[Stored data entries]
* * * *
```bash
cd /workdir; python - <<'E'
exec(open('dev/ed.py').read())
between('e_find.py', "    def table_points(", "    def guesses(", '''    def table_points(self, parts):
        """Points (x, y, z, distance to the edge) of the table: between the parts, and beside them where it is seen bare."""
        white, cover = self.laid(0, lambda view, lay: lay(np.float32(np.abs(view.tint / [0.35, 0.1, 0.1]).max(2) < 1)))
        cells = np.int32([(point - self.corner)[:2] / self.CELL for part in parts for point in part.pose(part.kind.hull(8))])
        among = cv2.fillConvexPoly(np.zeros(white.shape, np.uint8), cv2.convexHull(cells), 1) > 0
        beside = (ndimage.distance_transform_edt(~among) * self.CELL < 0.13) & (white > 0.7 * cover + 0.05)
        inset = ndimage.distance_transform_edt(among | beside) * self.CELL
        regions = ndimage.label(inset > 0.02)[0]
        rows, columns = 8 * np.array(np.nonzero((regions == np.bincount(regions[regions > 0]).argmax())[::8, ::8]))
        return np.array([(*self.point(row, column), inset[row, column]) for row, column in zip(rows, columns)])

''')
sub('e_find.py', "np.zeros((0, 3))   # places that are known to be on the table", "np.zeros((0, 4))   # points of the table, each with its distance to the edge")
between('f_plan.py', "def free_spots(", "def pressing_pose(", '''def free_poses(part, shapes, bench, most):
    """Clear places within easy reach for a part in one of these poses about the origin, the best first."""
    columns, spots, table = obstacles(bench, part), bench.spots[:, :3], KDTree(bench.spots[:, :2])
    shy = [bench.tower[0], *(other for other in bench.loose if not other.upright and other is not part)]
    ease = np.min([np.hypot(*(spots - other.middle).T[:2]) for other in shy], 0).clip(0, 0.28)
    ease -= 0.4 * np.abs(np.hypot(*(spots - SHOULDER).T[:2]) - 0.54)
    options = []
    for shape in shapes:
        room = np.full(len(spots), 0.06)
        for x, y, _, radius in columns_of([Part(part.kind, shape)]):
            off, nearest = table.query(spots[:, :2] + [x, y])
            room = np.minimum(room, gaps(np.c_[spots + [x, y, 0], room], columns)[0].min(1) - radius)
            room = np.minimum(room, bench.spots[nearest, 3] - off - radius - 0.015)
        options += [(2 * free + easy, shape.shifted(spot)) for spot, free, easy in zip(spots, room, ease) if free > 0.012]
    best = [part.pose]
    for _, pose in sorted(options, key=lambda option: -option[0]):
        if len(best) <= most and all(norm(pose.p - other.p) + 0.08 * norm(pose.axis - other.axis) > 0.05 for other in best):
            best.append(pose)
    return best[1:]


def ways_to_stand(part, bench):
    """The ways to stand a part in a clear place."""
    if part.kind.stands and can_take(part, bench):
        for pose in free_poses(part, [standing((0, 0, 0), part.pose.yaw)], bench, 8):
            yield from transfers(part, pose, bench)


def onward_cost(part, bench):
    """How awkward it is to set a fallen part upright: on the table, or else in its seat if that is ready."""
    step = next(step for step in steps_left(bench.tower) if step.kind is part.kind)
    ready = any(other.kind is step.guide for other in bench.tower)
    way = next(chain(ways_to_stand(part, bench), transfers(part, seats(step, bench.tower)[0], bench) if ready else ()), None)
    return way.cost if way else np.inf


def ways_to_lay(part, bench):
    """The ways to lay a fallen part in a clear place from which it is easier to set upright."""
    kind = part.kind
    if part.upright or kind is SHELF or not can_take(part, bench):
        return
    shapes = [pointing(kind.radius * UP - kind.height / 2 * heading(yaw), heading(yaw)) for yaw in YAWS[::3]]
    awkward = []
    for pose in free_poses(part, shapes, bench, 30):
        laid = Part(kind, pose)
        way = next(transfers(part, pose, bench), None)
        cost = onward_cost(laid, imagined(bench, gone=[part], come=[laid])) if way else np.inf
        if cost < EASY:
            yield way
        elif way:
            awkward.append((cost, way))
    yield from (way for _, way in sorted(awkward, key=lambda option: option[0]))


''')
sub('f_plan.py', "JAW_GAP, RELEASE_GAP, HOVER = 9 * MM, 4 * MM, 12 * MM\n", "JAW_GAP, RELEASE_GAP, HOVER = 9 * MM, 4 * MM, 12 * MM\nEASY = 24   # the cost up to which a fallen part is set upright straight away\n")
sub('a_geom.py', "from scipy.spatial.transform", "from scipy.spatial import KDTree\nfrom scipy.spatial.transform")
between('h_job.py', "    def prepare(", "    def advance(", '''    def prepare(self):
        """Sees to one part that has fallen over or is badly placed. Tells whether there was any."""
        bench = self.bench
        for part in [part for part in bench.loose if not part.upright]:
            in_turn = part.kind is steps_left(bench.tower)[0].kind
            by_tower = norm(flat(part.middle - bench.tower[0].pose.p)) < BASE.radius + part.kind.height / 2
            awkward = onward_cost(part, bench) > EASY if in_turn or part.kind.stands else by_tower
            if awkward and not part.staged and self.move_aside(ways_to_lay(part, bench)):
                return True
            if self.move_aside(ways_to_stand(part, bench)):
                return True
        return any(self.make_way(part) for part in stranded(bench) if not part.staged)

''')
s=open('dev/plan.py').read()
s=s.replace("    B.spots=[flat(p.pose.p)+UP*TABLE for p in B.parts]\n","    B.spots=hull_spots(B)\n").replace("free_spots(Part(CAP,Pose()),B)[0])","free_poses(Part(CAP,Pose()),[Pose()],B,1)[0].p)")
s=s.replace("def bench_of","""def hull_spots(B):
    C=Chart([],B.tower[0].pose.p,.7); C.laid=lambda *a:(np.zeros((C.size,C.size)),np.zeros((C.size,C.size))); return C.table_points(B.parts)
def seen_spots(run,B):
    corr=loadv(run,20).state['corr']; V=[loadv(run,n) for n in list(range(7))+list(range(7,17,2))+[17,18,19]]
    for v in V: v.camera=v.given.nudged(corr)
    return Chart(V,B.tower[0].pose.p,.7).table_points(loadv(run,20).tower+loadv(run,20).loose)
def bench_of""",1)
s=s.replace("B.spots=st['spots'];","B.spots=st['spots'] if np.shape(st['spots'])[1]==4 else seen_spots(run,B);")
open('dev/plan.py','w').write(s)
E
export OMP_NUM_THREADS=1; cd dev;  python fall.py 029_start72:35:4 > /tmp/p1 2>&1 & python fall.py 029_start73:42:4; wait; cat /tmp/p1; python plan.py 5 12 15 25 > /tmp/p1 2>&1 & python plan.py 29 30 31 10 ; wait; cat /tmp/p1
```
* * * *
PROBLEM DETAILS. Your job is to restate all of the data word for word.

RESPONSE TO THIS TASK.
```bash
cd /workdir; python - <<'E'
exec(open('dev/ed.py').read())
between('e_find.py', "    def table_points(", "    def guesses(", '''    def table_points(self, parts):
        """Points (x, y, z, distance to the edge) of the table: between the parts, and beside them where it is seen bare."""
        white, cover = self.laid(0, lambda view, lay: lay(np.float32(np.abs(view.tint / [0.35, 0.1, 0.1]).max(2) < 1)))
        cells = np.int32([(point - self.corner)[:2] / self.CELL for part in parts for point in part.pose(part.kind.hull(8))])
        among = cv2.fillConvexPoly(np.zeros(white.shape, np.uint8), cv2.convexHull(cells), 1) > 0
        beside = (ndimage.distance_transform_edt(~among) * self.CELL < 0.13) & (white > 0.7 * cover + 0.05)
        inset = ndimage.distance_transform_edt(among | beside) * self.CELL
        regions = ndimage.label(inset > 0.02)[0]
        rows, columns = 8 * np.array(np.nonzero((regions == np.bincount(regions[regions > 0]).argmax())[::8, ::8]))
        return np.array([(*self.point(row, column), inset[row, column]) for row, column in zip(rows, columns)])

''')
sub('e_find.py', "np.zeros((0, 3))   # places that are known to be on the table", "np.zeros((0, 4))   # points of the table, each with its distance to the edge")
between('f_plan.py', "def free_spots(", "def pressing_pose(", '''def free_poses(part, shapes, bench, most):
    """Clear places within easy reach for a part in one of these poses about the origin, the best first."""
    columns, spots, table = obstacles(bench, part), bench.spots[:, :3], KDTree(bench.spots[:, :2])
    shy = [bench.tower[0], *(other for other in bench.loose if not other.upright and other is not part)]
    ease = np.min([np.hypot(*(spots - other.middle).T[:2]) for other in shy], 0).clip(0, 0.28)
    ease -= 0.4 * np.abs(np.hypot(*(spots - SHOULDER).T[:2]) - 0.54)
    options = []
    for shape in shapes:
        room = np.full(len(spots), 0.06)
        for x, y, _, radius in columns_of([Part(part.kind, shape)]):
            off, nearest = table.query(spots[:, :2] + [x, y])
            room = np.minimum(room, gaps(np.c_[spots + [x, y, 0], room], columns)[0].min(1) - radius)
            room = np.minimum(room, bench.spots[nearest, 3] - off - radius - 0.015)
        options += [(2 * free + easy, shape.shifted(spot)) for spot, free, easy in zip(spots, room, ease) if free > 0.012]
    best = [part.pose]
    for _, pose in sorted(options, key=lambda option: -option[0]):
        if len(best) <= most and all(norm(pose.p - other.p) + 0.08 * norm(pose.axis - other.axis) > 0.05 for other in best):
            best.append(pose)
    return best[1:]


def ways_to_stand(part, bench):
    """The ways to stand a part in a clear place."""
    if part.kind.stands and can_take(part, bench):
        for pose in free_poses(part, [standing((0, 0, 0), part.pose.yaw)], bench, 8):
            yield from transfers(part, pose, bench)


def onward_cost(part, bench):
    """How awkward it is to set a fallen part upright: on the table, or else in its seat if that is ready."""
    step = next(step for step in steps_left(bench.tower) if step.kind is part.kind)
    ready = any(other.kind is step.guide for other in bench.tower)
    way = next(chain(ways_to_stand(part, bench), transfers(part, seats(step, bench.tower)[0], bench) if ready else ()), None)
    return way.cost if way else np.inf


def ways_to_lay(part, bench):
    """The ways to lay a fallen part in a clear place from which it is easier to set upright."""
    kind = part.kind
    if part.upright or kind is SHELF or not can_take(part, bench):
        return
    shapes = [pointing(kind.radius * UP - kind.height / 2 * heading(yaw), heading(yaw)) for yaw in YAWS[::3]]
    awkward = []
    for pose in free_poses(part, shapes, bench, 30):
        laid = Part(kind, pose)
        way = next(transfers(part, pose, bench), None)
        cost = onward_cost(laid, imagined(bench, gone=[part], come=[laid])) if way else np.inf
        if cost < EASY:
            yield way
        elif way:
            awkward.append((cost, way))
    yield from (way for _, way in sorted(awkward, key=lambda option: option[0]))


''')
sub('f_plan.py', "JAW_GAP, RELEASE_GAP, HOVER = 9 * MM, 4 * MM, 12 * MM\n", "JAW_GAP, RELEASE_GAP, HOVER = 9 * MM, 4 * MM, 12 * MM\nEASY = 24   # the cost up to which a fallen part is set upright straight away\n")
sub('a_geom.py', "from scipy.spatial.transform", "from scipy.spatial import KDTree\nfrom scipy.spatial.transform")
between('h_job.py', "    def prepare(", "    def advance(", '''    def prepare(self):
        """Sees to one part that has fallen over or is badly placed. Tells whether there was any."""
        bench = self.bench
        for part in [part for part in bench.loose if not part.upright]:
            in_turn = part.kind is steps_left(bench.tower)[0].kind
            by_tower = norm(flat(part.middle - bench.tower[0].pose.p)) < BASE.radius + part.kind.height / 2
            awkward = onward_cost(part, bench) > EASY if in_turn or part.kind.stands else by_tower
            if awkward and not part.staged and self.move_aside(ways_to_lay(part, bench)):
                return True
            if self.move_aside(ways_to_stand(part, bench)):
                return True
        return any(self.make_way(part) for part in stranded(bench) if not part.staged)

''')
s=open('dev/plan.py').read()
s=s.replace("    B.spots=[flat(p.pose.p)+UP*TABLE for p in B.parts]\n","    B.spots=hull_spots(B)\n").replace("free_spots(Part(CAP,Pose()),B)[0])","free_poses(Part(CAP,Pose()),[Pose()],B,1)[0].p)")
s=s.replace("def bench_of","""def hull_spots(B):
    C=Chart([],B.tower[0].pose.p,.7); C.laid=lambda *a:(np.zeros((C.size,C.size)),np.zeros((C.size,C.size))); return C.table_points(B.parts)
def seen_spots(run,B):
    corr=loadv(run,20).state['corr']; V=[loadv(run,n) for n in list(range(7))+list(range(7,17,2))+[17,18,19]]
    for v in V: v.camera=v.given.nudged(corr)
    return Chart(V,B.tower[0].pose.p,.7).table_points(loadv(run,20).tower+loadv(run,20).loose)
def bench_of""",1)
s=s.replace("B.spots=st['spots'];","B.spots=st['spots'] if np.shape(st['spots'])[1]==4 else seen_spots(run,B);")
open('dev/plan.py','w').write(s)
E
export OMP_NUM_THREADS=1; cd dev;  python fall.py 029_start72:35:4 > /tmp/p1 2>&1 & python fall.py 029_start73:42:4; wait; cat /tmp/p1; python plan.py 5 12 15 25 > /tmp/p1 2>&1 & python plan.py 29 30 31 10 ; wait; cat /tmp/p1
```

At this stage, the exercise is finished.